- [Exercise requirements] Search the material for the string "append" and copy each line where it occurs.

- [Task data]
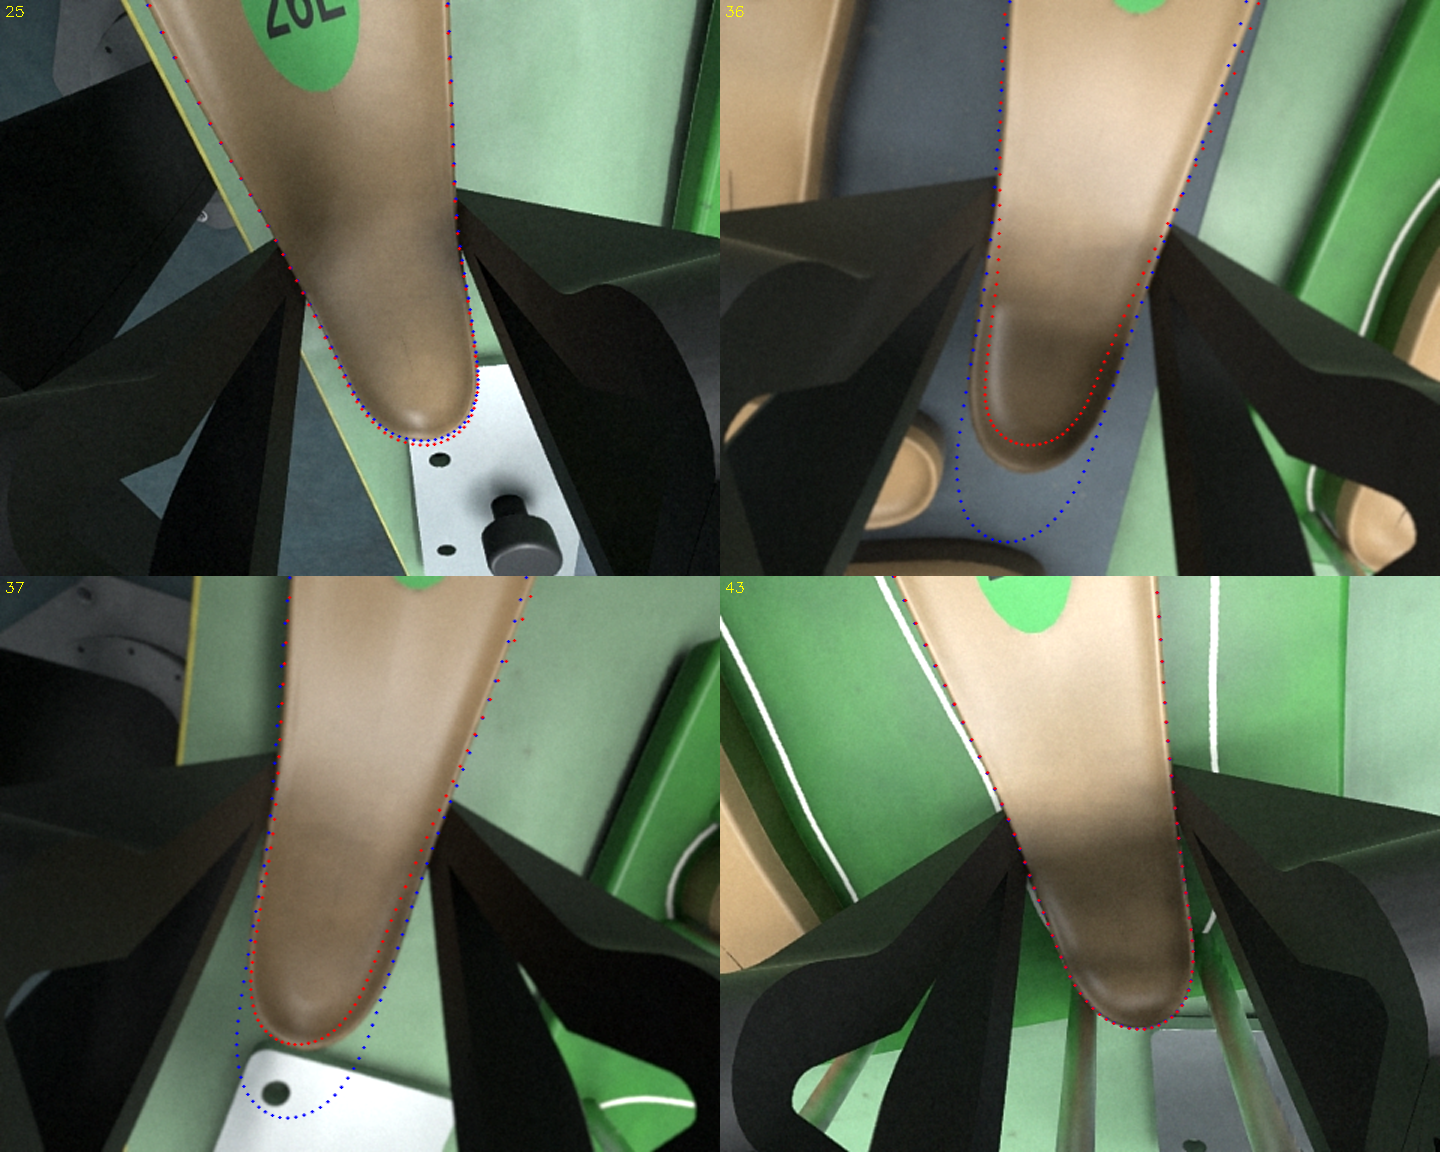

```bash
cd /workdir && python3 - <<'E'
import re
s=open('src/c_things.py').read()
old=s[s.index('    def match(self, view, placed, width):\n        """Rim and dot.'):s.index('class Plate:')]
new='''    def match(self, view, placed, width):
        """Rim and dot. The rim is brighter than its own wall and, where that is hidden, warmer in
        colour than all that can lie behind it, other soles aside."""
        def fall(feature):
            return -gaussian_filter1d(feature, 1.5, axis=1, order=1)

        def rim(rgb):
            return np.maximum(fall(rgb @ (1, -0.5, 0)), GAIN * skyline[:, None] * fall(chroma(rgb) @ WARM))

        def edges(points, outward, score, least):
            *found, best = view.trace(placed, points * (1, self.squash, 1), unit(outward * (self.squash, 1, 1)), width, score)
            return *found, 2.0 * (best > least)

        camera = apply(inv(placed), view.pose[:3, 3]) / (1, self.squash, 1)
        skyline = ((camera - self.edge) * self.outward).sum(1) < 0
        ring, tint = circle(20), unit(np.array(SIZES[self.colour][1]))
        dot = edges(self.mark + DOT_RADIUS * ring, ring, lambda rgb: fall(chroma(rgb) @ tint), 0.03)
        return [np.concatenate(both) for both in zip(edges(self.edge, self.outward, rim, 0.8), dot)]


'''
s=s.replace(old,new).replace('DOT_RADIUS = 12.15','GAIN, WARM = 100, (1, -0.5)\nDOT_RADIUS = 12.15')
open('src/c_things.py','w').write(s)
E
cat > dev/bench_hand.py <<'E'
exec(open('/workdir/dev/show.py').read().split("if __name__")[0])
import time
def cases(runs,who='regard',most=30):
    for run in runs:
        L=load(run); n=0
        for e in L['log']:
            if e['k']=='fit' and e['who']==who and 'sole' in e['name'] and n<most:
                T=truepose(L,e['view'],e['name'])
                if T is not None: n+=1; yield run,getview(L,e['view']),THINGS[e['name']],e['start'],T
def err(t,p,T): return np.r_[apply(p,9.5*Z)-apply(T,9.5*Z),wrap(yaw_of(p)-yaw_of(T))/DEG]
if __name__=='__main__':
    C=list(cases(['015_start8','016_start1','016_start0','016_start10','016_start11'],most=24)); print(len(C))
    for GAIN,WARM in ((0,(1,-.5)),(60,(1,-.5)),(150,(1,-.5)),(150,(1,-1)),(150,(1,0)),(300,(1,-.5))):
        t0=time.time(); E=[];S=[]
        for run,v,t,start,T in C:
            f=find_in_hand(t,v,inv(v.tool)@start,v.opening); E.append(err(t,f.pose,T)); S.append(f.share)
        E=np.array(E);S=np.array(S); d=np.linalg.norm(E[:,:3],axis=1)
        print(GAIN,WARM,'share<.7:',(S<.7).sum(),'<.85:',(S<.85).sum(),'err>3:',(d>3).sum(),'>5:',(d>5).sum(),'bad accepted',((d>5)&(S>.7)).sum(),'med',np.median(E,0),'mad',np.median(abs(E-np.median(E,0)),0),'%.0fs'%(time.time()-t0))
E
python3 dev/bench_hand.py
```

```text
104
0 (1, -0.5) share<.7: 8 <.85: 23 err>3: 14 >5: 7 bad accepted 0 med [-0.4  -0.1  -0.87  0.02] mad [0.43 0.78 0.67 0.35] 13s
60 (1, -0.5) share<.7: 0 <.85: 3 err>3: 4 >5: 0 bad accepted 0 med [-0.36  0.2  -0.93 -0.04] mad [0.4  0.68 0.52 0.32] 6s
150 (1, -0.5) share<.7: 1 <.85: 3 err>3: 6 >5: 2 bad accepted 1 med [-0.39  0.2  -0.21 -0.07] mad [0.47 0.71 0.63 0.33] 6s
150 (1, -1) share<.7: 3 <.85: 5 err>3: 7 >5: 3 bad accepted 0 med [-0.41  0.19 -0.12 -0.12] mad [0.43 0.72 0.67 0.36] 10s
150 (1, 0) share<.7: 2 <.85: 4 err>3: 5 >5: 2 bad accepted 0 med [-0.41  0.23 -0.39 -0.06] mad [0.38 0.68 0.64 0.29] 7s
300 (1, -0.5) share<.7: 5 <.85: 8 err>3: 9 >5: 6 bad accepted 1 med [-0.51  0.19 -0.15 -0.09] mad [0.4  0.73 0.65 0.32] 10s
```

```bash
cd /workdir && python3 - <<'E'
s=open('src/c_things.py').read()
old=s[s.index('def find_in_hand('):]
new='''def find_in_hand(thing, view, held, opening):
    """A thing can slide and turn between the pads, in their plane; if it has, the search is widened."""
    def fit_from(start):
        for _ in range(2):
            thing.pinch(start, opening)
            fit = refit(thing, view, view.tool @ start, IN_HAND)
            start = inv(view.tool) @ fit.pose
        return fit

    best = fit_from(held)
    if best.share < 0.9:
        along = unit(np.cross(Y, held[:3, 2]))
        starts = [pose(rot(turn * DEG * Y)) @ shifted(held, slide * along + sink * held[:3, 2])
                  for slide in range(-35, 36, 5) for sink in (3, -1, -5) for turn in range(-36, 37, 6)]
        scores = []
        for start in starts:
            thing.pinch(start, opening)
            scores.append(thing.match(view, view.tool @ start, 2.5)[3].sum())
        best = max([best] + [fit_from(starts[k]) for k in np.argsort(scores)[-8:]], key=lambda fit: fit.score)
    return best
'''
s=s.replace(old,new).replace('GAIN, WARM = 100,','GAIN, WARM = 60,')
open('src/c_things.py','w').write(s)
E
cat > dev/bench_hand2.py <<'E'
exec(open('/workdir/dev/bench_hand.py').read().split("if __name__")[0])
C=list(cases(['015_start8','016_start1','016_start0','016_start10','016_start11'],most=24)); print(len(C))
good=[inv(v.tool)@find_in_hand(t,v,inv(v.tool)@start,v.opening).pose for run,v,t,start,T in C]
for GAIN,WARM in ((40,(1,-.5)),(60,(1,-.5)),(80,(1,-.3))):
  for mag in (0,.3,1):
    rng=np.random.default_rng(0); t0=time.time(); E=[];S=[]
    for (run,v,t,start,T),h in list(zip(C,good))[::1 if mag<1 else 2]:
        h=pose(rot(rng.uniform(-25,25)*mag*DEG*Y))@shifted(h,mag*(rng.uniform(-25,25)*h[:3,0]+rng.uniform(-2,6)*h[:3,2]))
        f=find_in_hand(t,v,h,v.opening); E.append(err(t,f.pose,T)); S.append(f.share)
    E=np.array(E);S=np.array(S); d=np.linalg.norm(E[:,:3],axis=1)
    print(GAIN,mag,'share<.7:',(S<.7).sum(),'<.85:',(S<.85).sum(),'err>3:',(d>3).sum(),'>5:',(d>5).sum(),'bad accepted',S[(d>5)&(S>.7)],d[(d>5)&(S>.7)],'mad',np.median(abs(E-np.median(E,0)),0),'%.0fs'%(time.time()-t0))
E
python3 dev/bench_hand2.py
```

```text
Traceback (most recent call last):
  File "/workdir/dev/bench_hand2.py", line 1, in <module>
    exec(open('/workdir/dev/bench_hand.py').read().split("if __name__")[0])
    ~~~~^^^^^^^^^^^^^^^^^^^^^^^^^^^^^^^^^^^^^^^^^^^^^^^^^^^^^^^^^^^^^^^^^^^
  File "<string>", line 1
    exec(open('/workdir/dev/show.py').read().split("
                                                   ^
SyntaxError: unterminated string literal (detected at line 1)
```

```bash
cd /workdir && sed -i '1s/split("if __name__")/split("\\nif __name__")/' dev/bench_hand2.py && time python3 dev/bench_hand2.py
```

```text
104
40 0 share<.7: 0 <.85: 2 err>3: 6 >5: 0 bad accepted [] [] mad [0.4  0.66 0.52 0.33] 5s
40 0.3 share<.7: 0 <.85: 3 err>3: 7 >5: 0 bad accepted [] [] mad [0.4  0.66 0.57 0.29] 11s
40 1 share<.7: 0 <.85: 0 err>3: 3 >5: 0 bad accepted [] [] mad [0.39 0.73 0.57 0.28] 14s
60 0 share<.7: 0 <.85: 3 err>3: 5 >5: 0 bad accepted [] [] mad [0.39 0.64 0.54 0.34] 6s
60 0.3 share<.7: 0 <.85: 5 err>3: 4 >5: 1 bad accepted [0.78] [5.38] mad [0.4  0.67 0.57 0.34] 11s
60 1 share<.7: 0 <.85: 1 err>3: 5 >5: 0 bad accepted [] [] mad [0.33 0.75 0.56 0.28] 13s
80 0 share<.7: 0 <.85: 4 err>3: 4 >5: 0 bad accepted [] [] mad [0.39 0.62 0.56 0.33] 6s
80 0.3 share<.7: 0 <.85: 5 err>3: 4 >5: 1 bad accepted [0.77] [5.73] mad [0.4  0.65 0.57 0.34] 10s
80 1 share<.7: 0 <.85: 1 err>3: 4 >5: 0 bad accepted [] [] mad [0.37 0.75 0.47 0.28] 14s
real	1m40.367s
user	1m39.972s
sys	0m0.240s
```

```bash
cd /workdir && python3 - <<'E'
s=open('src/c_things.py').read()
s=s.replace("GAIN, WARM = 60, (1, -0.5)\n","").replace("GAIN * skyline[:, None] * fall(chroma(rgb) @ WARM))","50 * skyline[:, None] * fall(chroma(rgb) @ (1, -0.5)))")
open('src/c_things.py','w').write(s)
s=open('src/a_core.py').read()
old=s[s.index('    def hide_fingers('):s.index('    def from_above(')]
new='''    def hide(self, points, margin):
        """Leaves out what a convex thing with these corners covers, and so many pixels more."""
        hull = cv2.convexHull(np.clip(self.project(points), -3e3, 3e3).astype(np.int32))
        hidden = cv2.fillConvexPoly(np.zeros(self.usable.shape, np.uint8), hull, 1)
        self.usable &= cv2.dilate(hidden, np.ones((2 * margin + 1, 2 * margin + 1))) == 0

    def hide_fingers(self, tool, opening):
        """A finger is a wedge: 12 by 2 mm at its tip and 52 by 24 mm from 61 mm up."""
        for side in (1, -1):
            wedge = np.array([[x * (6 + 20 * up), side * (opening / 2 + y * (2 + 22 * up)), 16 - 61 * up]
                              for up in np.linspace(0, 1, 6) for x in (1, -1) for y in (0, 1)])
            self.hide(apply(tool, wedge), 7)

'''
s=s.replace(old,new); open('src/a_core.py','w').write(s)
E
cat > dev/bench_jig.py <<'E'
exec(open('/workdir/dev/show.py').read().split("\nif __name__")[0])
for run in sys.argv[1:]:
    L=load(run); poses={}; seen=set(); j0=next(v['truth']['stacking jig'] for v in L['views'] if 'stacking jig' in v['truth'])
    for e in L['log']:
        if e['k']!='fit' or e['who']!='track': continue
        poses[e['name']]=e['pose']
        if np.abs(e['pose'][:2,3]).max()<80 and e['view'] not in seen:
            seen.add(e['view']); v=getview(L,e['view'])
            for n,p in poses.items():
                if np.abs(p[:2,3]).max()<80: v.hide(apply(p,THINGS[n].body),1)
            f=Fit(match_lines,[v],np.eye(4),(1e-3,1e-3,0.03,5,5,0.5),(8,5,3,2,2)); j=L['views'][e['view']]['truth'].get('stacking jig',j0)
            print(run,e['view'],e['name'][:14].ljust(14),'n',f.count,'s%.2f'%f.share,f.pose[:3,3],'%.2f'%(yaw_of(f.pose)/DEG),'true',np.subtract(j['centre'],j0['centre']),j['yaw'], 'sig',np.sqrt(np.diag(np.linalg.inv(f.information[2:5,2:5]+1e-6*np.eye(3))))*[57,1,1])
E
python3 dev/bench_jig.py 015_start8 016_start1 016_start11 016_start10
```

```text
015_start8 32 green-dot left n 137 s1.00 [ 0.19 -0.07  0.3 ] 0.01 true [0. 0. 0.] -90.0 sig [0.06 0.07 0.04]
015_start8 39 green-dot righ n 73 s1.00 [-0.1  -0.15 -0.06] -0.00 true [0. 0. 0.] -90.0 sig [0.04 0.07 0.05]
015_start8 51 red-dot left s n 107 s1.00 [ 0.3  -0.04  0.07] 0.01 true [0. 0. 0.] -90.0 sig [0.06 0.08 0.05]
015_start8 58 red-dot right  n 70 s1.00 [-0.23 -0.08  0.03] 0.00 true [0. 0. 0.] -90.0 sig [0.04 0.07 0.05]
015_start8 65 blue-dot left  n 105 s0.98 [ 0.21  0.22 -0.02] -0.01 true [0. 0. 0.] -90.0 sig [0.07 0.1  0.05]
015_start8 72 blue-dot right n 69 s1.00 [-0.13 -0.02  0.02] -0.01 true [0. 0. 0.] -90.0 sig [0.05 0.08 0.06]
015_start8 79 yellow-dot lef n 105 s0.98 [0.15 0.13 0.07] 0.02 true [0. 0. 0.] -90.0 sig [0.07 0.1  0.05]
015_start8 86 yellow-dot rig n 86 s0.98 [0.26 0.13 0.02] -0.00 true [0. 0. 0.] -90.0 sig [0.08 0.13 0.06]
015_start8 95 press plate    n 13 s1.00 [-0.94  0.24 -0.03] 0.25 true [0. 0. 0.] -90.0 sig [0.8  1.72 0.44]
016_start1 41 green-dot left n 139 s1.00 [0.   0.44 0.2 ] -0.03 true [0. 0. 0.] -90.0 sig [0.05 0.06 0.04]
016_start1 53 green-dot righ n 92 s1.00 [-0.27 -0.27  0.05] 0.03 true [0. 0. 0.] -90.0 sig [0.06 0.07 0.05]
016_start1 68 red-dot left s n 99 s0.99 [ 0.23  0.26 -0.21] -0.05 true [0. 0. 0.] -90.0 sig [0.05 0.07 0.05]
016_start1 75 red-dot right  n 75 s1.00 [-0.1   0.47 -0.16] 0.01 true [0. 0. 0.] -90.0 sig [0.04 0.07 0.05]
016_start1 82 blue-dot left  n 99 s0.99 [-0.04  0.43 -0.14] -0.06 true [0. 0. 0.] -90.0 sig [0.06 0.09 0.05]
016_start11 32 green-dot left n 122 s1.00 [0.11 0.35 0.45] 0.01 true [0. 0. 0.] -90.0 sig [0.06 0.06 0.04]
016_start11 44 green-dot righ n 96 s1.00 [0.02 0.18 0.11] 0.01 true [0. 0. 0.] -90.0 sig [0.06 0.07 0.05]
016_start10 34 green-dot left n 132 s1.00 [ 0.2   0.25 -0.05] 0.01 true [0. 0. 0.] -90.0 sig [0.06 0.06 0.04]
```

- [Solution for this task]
            f=find_in_hand(t,v,inv(v.tool)@start,v.opening); E.append(err(t,f.pose,T)); S.append(f.share)
            scores.append(thing.match(view, view.tool @ start, 2.5)[3].sum())
        f=find_in_hand(t,v,h,v.opening); E.append(err(t,f.pose,T)); S.append(f.share)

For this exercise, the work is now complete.